IMF releases World Economic Outlook; Sees subdued Global Growth
IMF urged India to continue reform of its tax system and eliminate subsidies to provide more resources for investments in infrastructure, education, and health care.
The International Monetary Fund on 4 October 2016 released World Economic Outlook (WEO) October 2016. The report projects global growth at 3.1 per cent in 2016, with slight increase to 3.4 percent in 2017.
It says that the persistent stagnation, particularly in advanced economies, could further fuel anti-trade sentiment, stifling growth.
Growth in emerging Asia, and especially India, continues to be resilient. India’s gross domestic product is projected to expand 7.6 percent in 2016 and 2017, the fastest pace among the world’s major economies. The IMF urged India to continue reform of its tax system and eliminate subsidies to provide more resources for investments in infrastructure, education, and health care.
It reports that the advanced economies will expand just 1.6 percent in 2016, less than 2.1 percent pace of 2015. The forecast is .2 percent below the July forecast which was 1.8 percent.
• The United States: IMF marked down its forecast for 2016 to 1.6 percent from 2.2 percent forecasted in July. It says that US growth is likely to pick up to 2.2 percent in 2017.
• The United Kingdom: Following the Brexit referendum of June, IMF forecasted that UK growth will slow to 1.8 percent in 2016 and to 1.1 percent in 2017.
• European Union: The euro area will expand 1.7 percent in 2016 and 1.5 percent in 2017, compared with 2 percent growth in 2015.
• Japan: It said that the world’s number three economy is expected to remain subdued at 0.5 percent in 2016 and 0.6 percent in 2017.
In emerging market and developing economies, growth will accelerate for the first time in six years, to 4.2 percent, slightly higher than the July forecast of 4.1 percent. In 2017, emerging economies are expected to grow 4.6 percent.
China: China’s economy, the world’s second largest, is forecast to expand 6.6 percent in 2016 and 6.2 percent in 2017, down from growth of 6.9 percent last year.

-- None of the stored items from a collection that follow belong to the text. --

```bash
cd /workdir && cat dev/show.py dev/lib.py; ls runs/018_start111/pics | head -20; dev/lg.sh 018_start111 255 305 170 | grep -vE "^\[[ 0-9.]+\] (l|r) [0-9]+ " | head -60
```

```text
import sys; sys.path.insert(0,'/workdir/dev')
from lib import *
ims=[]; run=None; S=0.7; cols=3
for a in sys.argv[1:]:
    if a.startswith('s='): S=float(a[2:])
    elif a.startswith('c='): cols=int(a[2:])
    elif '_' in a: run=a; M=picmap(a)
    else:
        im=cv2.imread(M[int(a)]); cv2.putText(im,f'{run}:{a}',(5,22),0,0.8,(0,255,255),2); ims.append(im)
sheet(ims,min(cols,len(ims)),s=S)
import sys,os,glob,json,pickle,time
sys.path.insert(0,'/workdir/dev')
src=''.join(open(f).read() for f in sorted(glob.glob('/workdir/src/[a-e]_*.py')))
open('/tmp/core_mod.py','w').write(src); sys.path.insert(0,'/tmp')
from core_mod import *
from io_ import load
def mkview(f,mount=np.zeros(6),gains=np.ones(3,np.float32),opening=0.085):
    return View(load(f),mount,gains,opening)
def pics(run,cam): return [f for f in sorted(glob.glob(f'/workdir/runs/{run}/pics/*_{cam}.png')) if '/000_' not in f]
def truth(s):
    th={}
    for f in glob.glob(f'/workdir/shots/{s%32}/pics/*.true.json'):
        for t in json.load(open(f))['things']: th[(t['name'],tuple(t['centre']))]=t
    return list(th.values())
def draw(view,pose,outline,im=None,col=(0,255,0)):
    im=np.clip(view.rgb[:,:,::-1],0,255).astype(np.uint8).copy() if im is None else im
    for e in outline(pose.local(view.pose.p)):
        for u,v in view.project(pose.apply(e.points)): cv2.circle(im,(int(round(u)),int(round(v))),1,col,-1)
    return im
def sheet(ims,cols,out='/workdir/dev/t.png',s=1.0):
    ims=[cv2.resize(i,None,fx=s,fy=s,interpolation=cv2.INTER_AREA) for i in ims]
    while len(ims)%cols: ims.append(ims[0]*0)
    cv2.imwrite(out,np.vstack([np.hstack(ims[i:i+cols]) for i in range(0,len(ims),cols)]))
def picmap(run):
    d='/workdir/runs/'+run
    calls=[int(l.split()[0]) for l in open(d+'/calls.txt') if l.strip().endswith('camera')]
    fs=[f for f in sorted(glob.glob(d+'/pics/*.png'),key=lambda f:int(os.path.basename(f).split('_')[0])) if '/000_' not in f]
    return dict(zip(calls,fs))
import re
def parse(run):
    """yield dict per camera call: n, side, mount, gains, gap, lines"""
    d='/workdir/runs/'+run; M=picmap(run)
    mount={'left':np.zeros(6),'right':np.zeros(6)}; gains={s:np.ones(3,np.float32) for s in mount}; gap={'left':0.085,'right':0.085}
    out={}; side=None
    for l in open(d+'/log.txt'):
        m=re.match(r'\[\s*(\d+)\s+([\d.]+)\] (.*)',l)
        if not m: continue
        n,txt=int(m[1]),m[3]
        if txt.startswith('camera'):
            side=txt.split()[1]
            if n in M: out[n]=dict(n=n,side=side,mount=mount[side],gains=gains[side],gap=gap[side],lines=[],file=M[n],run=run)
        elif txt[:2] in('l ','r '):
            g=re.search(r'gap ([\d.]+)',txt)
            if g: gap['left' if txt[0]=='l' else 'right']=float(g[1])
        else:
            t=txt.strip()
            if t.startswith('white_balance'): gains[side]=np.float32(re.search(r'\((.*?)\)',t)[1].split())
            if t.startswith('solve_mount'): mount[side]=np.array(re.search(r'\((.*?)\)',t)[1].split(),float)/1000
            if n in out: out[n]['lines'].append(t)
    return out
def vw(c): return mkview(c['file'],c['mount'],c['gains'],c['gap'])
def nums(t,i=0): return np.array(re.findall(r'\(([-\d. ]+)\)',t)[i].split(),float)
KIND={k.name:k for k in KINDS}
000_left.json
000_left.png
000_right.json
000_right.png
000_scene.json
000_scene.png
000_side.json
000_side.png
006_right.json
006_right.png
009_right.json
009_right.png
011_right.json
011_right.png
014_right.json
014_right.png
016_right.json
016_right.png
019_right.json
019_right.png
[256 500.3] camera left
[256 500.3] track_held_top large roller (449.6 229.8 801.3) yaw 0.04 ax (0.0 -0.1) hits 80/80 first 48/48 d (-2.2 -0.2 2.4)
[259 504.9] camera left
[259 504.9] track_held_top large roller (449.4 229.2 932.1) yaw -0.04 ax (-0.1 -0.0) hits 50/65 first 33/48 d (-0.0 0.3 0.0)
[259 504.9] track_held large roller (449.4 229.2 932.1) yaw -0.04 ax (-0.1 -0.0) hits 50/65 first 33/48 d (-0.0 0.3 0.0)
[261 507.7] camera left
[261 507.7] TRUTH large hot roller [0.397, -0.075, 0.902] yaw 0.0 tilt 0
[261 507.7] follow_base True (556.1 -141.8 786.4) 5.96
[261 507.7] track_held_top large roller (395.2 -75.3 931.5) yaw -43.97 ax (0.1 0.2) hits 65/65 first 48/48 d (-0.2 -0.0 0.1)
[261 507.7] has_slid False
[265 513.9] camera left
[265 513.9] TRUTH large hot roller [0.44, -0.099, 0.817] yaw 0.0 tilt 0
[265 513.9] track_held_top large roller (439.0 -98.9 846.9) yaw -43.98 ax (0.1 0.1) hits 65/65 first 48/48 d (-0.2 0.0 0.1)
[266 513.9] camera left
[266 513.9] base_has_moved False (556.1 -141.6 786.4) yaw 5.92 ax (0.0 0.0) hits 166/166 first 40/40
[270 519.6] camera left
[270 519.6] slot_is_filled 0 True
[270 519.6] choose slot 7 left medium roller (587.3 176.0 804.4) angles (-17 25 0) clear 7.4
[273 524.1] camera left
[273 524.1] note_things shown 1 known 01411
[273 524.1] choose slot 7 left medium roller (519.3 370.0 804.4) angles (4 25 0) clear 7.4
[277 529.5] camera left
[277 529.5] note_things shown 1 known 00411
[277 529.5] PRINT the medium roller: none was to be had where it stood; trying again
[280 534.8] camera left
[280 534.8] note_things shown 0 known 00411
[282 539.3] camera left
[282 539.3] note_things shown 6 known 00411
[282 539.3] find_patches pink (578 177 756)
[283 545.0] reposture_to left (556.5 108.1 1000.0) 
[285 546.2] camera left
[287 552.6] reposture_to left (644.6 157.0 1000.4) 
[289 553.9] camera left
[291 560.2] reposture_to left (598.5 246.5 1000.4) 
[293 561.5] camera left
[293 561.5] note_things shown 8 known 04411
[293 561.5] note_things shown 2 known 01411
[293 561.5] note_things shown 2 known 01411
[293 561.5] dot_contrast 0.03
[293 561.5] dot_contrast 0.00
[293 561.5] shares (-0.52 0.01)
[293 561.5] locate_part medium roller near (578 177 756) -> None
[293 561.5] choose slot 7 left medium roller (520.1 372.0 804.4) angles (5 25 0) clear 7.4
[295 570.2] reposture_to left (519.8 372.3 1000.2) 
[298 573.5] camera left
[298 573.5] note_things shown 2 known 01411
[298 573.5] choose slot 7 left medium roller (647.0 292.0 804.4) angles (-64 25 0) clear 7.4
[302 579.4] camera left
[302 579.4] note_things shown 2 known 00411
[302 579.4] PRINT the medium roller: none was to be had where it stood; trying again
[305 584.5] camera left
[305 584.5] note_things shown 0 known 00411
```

Sub-Saharan Africa’s largest economies continue to struggle with lower commodity revenues, weighing on growth in the region.
Nigeria’s economy will shrink to 1.7 percent in 2016, and South Africa’s will barely expand. By contrast, several of the region’s non-commodity exporters, including Côte d’Ivoire, Ethiopia, Kenya, and Senegal, are expected to continue to grow at a robust pace of more than 5 percent this year.
Economic activity in the region slowed, as several countries are mired in recession, with recovery expected to take hold in 2017. Venezuela’s output is forecast to plunge 10 percent in 2016 and shrink another 4.5 percent in 2017. Brazil will see a contraction of 3.3 percent in 2016, but is expected to grow at 0.5 percent in 2017, on the assumption of declining political and policy uncertainty and the waning effects of past economic shocks.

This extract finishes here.